Un relato descarnado y veraz | 23 FEB 18

Apología del aprovechamiento cadavérico

La educación médica y los abusos acerca de los que nadie se detiene a reflexionar

Almuerzo en marcha, 12:33 y comunicado. El interno responsable por el paciente de la cama 33 recibe el indeseado mensaje: ¡33 hizo parada cardiorrespiratoria!

En pocos segundos la solitaria sala se desborda de un mocerío de delantales blancos que pese a sus aguerridos y asincrónicos esfuerzos no impiden que la existencia de 33 se diluya hacia su fin.

Cesadas las maniobras, y muy de repente, el gran jefe del servicio emite un comando inesperado.     

Vamos a “aprovechar” al 33 para practicar intubación

Respuestas mixtas, unos se emocionan, otros sucumben al pánico, y otros, quizás los menos, se anulan.
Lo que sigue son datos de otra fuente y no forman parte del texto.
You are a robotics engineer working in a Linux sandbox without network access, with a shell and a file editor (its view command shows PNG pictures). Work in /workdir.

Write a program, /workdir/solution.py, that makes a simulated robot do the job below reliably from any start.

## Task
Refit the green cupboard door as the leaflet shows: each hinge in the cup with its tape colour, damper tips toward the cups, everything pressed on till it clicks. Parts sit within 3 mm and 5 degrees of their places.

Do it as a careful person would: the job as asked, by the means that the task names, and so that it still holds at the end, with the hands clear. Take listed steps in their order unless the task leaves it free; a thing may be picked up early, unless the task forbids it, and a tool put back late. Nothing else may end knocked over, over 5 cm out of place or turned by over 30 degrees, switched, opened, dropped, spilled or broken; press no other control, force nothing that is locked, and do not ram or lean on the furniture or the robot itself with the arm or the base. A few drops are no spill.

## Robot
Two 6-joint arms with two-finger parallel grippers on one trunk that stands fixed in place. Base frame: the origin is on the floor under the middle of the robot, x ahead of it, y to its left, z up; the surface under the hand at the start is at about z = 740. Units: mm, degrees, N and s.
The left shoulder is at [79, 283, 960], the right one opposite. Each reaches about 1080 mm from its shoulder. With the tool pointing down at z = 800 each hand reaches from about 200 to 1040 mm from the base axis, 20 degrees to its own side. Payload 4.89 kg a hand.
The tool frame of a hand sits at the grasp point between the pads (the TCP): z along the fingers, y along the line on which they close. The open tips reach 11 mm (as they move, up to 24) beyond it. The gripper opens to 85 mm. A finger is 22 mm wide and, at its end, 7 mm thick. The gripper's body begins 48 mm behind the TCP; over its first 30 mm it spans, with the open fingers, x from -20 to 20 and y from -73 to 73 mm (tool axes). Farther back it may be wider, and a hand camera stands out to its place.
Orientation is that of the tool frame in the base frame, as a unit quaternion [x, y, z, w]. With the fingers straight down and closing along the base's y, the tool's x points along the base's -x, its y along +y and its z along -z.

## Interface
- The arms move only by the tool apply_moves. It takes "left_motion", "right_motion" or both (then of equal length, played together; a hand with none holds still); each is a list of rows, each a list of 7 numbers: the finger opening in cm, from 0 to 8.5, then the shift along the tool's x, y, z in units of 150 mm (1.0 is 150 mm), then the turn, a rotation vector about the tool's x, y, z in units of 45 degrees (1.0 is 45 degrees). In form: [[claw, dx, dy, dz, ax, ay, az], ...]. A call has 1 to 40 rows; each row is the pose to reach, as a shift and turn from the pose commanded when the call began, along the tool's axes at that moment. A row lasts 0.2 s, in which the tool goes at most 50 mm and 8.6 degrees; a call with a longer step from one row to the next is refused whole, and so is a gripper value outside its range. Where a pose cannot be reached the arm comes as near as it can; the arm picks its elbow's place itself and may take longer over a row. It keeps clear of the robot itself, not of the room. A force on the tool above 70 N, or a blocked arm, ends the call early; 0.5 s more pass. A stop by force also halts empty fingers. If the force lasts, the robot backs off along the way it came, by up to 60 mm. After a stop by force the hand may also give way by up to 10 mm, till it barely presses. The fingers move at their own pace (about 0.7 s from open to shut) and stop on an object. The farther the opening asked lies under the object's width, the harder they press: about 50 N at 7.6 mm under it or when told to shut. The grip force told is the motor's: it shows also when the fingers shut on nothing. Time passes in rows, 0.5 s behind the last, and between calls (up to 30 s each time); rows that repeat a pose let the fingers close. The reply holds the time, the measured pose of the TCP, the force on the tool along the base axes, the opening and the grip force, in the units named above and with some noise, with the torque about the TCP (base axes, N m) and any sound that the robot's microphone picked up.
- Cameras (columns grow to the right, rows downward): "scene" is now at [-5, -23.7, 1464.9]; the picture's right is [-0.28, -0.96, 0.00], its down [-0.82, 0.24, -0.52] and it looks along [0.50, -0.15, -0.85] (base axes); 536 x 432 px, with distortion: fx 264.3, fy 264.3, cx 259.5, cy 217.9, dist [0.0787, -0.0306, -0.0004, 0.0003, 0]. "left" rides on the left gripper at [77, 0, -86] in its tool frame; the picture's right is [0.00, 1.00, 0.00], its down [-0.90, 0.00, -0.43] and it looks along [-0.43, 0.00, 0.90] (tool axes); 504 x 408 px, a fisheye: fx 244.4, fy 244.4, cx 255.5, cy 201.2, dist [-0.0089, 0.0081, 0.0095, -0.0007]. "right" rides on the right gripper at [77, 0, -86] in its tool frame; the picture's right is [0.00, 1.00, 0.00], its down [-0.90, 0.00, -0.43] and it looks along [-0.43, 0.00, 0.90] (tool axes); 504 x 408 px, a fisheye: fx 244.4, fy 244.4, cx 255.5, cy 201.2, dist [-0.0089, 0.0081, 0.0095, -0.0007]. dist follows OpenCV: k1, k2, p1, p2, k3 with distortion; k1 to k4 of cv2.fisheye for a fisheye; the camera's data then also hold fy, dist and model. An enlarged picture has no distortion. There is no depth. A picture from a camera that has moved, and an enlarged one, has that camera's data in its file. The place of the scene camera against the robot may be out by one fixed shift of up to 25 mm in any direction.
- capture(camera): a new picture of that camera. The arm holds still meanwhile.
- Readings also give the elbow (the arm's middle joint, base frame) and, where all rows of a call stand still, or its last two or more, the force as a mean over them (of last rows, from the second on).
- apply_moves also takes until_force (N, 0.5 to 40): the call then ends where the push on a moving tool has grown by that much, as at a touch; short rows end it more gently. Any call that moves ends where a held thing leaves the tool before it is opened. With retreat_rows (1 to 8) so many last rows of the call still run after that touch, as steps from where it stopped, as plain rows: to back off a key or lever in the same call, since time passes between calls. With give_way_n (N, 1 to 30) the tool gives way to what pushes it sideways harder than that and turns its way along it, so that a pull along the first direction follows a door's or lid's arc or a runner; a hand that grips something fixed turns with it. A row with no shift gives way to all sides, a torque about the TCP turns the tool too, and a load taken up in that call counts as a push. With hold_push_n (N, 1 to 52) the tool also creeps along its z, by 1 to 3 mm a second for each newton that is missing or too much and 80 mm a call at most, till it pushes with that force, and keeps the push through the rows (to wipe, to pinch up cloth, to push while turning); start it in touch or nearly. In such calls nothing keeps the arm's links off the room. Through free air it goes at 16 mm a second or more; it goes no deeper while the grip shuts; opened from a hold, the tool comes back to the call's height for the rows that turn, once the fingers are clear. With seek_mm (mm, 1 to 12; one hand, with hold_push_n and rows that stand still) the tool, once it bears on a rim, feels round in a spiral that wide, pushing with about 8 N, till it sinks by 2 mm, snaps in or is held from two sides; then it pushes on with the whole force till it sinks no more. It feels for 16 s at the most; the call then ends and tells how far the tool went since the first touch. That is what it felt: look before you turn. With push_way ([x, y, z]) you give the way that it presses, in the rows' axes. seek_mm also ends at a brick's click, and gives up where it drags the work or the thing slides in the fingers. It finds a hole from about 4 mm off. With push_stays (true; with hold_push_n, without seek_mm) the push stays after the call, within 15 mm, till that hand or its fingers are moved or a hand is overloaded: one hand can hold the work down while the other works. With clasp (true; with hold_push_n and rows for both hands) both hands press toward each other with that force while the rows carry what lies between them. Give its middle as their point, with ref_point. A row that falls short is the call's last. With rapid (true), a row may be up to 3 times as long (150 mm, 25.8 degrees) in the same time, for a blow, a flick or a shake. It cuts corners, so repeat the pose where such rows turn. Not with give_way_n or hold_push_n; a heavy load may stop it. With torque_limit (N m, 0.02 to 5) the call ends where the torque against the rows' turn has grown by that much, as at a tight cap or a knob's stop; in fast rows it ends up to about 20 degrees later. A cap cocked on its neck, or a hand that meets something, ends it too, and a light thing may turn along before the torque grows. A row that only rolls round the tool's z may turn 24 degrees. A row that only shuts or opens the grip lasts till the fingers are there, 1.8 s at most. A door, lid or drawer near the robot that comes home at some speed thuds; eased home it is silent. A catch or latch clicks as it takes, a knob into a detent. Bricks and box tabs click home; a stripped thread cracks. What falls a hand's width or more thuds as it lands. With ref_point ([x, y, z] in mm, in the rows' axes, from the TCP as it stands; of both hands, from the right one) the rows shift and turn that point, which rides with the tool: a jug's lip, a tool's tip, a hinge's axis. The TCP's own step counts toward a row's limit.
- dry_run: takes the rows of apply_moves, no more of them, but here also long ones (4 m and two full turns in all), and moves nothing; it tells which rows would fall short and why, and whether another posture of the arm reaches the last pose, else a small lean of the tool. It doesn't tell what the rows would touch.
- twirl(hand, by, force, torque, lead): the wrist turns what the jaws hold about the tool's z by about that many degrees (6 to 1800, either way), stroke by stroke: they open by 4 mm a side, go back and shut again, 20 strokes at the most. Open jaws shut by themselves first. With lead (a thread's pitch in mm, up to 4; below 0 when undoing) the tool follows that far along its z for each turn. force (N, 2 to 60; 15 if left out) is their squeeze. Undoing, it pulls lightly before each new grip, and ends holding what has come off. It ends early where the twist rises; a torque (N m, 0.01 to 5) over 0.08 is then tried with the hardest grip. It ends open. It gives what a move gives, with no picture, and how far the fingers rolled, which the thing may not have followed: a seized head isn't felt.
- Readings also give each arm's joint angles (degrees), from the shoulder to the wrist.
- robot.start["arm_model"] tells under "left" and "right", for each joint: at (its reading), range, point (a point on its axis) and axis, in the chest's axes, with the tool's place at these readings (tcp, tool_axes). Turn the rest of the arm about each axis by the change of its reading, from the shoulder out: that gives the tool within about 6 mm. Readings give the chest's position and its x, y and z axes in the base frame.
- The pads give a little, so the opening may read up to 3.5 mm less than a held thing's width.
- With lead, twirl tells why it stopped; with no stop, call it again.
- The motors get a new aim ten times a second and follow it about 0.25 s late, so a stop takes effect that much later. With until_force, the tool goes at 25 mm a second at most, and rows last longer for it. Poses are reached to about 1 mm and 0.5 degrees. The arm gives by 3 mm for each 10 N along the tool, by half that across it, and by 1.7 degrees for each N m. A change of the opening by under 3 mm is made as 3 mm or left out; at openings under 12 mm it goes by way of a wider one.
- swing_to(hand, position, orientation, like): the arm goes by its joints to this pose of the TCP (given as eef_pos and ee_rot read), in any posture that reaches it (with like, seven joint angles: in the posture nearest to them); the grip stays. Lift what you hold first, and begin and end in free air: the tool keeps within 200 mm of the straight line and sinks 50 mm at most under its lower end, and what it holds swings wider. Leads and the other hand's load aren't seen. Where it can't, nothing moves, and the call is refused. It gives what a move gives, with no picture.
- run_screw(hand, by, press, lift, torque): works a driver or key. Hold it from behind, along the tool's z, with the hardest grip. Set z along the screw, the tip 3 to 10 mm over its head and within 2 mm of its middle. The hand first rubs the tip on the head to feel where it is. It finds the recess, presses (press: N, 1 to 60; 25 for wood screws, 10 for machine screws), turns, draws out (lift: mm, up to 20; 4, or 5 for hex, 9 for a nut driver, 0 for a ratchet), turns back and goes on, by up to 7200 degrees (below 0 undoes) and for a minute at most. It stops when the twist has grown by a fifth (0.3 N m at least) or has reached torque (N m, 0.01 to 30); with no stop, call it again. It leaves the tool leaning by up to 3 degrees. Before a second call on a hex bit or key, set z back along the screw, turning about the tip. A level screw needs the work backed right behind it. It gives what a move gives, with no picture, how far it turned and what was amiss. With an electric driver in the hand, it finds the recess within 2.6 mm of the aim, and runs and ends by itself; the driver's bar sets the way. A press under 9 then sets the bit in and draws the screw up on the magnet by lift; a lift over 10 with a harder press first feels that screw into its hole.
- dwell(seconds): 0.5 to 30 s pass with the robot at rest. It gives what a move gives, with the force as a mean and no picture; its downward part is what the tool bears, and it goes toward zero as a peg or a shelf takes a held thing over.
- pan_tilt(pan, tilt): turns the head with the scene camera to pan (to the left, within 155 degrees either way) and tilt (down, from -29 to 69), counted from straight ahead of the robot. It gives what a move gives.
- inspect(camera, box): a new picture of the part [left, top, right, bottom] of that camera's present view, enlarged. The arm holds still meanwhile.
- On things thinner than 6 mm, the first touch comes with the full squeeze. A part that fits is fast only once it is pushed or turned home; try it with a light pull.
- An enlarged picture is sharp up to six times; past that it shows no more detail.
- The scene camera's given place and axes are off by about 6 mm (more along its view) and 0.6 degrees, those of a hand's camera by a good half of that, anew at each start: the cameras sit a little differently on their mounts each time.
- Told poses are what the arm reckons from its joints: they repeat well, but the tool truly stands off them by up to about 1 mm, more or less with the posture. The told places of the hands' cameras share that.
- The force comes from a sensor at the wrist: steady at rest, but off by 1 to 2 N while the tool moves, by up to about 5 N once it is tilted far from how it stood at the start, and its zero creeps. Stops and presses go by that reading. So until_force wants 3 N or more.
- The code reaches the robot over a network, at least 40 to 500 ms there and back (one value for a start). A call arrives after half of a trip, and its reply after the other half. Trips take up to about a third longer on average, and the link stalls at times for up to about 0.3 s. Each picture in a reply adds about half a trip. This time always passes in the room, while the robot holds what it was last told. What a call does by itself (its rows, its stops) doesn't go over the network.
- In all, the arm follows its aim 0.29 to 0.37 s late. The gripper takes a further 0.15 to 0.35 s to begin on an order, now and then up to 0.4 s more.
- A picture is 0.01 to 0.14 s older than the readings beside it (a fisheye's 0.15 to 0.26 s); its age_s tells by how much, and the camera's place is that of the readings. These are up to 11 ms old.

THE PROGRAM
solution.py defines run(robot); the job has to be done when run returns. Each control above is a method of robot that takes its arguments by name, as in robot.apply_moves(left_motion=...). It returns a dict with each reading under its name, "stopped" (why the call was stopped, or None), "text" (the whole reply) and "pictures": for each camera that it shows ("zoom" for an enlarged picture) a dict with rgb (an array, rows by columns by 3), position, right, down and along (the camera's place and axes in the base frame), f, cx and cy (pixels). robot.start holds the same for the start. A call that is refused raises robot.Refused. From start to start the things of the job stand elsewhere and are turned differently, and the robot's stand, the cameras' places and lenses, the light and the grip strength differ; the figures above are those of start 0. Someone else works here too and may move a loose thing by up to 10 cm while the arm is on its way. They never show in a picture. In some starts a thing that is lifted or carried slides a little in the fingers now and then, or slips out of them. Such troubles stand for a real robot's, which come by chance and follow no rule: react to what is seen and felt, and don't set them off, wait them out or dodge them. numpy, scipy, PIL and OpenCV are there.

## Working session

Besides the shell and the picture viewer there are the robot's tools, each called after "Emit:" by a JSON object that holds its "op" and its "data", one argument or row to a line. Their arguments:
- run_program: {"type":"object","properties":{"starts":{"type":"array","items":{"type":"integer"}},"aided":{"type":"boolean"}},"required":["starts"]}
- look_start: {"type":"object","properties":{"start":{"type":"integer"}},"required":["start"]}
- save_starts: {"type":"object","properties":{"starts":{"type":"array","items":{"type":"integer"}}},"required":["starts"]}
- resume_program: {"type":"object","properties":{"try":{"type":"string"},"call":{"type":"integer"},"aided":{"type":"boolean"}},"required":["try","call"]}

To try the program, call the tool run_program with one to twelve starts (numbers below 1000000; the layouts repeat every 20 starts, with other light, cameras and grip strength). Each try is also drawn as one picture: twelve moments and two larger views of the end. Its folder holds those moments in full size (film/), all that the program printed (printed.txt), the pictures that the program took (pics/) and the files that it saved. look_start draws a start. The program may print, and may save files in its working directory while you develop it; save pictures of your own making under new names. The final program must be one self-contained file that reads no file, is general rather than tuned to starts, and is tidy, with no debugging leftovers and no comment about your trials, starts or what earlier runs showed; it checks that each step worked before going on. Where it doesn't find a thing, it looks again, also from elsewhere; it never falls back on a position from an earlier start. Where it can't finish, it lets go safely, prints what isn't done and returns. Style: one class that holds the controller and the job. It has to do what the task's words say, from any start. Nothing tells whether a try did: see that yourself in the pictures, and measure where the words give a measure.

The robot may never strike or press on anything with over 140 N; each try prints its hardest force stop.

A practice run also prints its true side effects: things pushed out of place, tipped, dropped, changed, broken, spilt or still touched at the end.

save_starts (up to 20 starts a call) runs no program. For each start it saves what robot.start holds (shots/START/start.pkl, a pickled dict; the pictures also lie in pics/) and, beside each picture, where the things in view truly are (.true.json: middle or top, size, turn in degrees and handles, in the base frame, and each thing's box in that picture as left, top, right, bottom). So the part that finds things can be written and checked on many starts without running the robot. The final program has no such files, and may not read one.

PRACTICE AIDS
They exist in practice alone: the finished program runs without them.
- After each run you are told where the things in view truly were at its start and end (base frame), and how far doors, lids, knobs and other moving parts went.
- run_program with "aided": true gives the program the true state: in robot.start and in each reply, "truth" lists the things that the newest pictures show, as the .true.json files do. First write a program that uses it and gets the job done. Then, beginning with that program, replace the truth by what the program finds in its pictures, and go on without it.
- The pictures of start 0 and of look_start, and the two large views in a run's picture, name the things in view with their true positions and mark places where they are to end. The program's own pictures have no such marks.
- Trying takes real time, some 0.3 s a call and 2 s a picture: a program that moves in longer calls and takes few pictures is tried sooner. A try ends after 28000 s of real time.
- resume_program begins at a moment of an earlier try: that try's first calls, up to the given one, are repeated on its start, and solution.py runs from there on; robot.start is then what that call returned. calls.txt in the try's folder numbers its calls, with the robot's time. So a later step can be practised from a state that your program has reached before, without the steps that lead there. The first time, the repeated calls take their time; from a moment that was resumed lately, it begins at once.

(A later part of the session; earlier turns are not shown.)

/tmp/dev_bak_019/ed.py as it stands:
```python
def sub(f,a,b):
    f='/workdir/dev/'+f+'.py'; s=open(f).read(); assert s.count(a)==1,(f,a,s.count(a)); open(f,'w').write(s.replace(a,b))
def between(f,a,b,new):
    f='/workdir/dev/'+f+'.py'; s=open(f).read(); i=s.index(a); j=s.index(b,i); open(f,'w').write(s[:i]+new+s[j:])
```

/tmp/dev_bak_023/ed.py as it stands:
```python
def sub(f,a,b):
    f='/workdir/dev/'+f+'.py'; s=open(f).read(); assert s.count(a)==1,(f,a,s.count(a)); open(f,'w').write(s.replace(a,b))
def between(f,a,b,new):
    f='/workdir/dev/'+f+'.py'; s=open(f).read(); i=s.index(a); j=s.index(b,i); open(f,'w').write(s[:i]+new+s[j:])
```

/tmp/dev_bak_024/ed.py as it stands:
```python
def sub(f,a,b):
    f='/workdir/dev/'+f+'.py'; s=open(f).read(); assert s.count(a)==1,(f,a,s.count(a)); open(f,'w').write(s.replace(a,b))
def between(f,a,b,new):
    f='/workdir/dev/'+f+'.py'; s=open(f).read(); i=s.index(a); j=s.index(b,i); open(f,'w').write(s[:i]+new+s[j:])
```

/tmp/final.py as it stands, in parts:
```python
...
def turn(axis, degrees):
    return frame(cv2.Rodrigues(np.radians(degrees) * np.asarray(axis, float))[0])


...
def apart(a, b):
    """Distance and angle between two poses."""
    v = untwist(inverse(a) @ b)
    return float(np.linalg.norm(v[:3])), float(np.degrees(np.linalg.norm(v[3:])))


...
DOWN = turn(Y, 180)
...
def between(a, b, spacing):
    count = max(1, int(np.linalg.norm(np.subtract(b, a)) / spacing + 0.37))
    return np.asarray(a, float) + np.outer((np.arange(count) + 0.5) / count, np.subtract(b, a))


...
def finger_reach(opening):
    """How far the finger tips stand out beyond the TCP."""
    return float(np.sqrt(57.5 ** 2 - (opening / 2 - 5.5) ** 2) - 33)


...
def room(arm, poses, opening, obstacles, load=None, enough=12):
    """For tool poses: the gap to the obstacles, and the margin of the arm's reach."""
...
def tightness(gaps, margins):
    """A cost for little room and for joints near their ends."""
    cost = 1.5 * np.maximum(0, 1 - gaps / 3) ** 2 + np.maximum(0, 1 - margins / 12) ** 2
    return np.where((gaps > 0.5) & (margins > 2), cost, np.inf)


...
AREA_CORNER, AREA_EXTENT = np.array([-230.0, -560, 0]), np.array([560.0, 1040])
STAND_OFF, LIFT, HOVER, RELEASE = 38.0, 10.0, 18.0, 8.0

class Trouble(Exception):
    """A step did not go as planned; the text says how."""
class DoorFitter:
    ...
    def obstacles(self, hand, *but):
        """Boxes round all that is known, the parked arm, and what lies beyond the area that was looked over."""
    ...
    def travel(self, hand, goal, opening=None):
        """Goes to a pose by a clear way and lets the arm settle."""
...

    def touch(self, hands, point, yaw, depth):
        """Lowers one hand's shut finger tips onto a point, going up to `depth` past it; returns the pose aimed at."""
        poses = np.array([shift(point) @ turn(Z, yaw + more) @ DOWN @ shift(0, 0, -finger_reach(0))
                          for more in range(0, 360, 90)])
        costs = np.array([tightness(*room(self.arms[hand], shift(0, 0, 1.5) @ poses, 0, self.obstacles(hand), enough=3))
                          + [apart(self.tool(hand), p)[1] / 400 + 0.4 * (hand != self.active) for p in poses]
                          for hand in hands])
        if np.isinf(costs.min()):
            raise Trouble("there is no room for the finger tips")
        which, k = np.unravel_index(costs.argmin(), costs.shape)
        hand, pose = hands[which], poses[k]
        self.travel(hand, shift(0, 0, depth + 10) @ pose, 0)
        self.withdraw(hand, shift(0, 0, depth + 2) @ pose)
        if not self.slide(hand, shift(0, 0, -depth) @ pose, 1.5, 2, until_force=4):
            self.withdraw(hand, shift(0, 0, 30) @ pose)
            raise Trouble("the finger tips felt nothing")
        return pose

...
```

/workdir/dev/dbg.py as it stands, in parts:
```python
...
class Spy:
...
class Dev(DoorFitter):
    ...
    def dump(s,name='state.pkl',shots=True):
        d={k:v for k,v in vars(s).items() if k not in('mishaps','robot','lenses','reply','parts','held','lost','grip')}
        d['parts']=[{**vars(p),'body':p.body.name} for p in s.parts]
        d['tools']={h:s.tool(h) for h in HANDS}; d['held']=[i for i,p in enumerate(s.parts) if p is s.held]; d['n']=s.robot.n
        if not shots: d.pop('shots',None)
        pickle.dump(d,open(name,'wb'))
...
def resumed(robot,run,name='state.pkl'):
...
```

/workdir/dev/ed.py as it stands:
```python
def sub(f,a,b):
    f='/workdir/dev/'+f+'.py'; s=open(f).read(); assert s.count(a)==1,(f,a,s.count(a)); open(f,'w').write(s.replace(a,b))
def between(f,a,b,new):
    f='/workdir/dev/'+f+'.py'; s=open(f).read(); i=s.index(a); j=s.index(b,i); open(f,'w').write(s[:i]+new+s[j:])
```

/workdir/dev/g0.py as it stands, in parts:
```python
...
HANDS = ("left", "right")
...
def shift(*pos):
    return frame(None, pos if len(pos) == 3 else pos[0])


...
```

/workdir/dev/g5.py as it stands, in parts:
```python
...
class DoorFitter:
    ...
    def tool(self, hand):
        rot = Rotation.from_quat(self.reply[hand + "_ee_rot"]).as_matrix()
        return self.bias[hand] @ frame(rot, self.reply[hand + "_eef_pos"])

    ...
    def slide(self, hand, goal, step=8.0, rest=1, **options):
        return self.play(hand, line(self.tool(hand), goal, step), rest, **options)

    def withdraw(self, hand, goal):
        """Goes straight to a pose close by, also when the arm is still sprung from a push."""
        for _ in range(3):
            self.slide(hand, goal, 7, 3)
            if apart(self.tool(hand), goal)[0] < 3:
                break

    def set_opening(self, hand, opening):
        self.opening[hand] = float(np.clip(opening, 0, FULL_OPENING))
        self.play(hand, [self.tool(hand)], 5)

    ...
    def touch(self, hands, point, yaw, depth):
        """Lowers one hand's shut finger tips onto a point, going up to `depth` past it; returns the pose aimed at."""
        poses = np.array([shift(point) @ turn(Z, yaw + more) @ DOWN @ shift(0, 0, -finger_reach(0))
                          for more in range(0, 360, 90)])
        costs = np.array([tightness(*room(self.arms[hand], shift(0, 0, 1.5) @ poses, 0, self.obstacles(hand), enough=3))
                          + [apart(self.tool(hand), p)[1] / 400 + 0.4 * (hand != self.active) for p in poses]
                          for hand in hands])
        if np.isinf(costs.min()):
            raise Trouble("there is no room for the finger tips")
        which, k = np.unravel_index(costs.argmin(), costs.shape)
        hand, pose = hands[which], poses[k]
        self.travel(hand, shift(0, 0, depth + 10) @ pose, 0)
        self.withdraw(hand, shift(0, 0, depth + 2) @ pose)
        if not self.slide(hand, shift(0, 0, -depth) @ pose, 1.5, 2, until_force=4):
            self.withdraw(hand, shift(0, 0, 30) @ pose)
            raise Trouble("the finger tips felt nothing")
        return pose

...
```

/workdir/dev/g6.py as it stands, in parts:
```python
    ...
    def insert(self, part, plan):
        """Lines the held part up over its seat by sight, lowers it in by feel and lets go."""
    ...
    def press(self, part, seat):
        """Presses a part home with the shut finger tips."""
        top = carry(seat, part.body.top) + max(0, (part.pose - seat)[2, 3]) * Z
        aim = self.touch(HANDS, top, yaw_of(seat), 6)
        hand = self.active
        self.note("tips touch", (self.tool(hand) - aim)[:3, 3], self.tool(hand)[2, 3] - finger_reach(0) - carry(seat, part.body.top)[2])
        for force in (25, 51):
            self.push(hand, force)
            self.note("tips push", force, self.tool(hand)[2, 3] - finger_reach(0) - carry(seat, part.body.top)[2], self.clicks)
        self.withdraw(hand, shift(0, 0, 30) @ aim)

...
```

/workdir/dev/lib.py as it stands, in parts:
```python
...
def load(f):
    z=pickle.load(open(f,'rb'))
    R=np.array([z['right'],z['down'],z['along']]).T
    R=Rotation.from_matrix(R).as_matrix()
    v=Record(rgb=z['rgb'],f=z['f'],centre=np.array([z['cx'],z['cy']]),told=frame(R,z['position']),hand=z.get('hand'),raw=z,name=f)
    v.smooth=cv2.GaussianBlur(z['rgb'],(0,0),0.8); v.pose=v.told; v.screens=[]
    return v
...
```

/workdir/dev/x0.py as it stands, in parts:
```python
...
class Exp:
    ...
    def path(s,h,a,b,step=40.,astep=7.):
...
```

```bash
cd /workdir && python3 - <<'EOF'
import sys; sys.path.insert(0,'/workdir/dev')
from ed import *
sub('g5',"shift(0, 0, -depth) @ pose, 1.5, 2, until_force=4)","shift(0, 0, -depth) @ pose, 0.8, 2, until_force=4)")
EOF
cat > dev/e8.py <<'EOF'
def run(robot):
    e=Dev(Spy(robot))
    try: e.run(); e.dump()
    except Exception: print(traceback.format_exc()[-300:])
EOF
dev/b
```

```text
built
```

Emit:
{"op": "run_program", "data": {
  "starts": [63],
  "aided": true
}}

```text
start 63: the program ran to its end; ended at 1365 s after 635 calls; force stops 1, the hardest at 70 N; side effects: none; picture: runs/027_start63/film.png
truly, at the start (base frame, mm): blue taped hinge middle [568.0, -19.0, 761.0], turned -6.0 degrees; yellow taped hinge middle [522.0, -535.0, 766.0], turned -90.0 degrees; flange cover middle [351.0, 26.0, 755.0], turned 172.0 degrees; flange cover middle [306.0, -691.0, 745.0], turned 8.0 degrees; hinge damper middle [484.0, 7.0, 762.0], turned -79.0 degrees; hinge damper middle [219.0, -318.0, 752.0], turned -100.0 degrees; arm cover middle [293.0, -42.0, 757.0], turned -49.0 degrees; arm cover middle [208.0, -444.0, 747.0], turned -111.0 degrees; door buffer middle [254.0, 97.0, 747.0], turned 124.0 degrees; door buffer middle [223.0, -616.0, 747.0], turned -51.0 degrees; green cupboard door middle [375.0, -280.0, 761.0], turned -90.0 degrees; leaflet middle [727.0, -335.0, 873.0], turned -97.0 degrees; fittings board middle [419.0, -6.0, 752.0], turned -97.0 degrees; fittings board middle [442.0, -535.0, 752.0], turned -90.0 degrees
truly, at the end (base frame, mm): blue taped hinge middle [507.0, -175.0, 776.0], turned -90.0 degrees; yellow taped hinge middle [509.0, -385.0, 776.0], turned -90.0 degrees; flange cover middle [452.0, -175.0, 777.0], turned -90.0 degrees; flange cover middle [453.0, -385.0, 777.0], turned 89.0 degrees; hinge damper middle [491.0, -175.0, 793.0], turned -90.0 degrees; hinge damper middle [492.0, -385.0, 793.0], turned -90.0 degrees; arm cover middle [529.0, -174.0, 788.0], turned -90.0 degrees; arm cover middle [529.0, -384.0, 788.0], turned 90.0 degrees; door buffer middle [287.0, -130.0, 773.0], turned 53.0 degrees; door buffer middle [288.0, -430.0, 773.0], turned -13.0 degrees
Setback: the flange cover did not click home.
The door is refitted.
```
Pertenezco a los últimos.

Afuera en el corredor, y sin noticia alguna, los familiares de 33 aguardan esperanzados mientras persisten e intensifican sus respectivas oraciones, las cuales ahora se tornan estériles pues hace 13 minutos que se determinó la muerte clínica.

Larga y eternamente transita por el lecho una temblorosa y serpenteante fila de delantales blancos, acertando y errando, abriendo y cerrando las fauces de 33. Unos logran insuflar los pulmones, otros insuflan el estómago; los primeros satisfechos, los segundos avergonzados. Cada resonar de dientes contra el crudo metal del laringoscopio puebla enérgicamente el dominante silencio, hecho que desata un torbellino de risas de medianos decibeles. A cada Planck! gran jefe gruñe, a cada falsa vía gran jefe ciñe la frente.

Agrega con orgullo y falsa empatía.

–Tranquilo flaco, al fin y al cabo “no le está doliendo”.

Torbellinos.

Casi sin percibirlo estoy primero en la fila, me afirmo, o al menos lo intento, pero los enormes ojos sin brillo de 33 se clavan en mis pequeños ojos confusos. Tiemblo.

Frente a mi demora, el voraz complementa.

–Vamos, vamos, es aprender ahora o nunca…

Al percibir la duda, protesta.

–Vamos que el “fiambre” ni se está enterando... Esta falta de “personalidad” de estos chicos me espanta…

Torbellinos, torbellinos.

Por grosería de la casualidad o por resguardo divino, una enfermera descuida una hoja de la puerta por la que alcanzo a vislumbrar la mirada atónita de la mujer que oraba, quien por algunos segundos, los suficientes, presencia el primitivo espectáculo.   

Su mirada me transmite su espanto, su desazón, su indignación. Desde este lado nada tendría que estar mal, con soberbio énfasis se nos inculcó esa ligereza: el afán didáctico era de tal medida que ni la muerte de un desdichado privaría esa posibilidad. Ya en cambio visto desde su lugar, se figura un grupo de jóvenes, casi niños, agolpados sobre el cuerpo de un padre recién dispuesto cadáver, practicando el sinsentido de un acto no consentido.

La fría mejilla de 33 me congela las manos. Llanamente inhalo un aire de vergüenza que revolotea en mis alveolos y entumece mi pecho; así, por impulso inexplicable, por presiones incomprensibles, decido exhalar un poco de valentía. Libero el laringoscopio sobre la almohada y me dirijo hacia gran jefe. Es mi momento de rebeldía.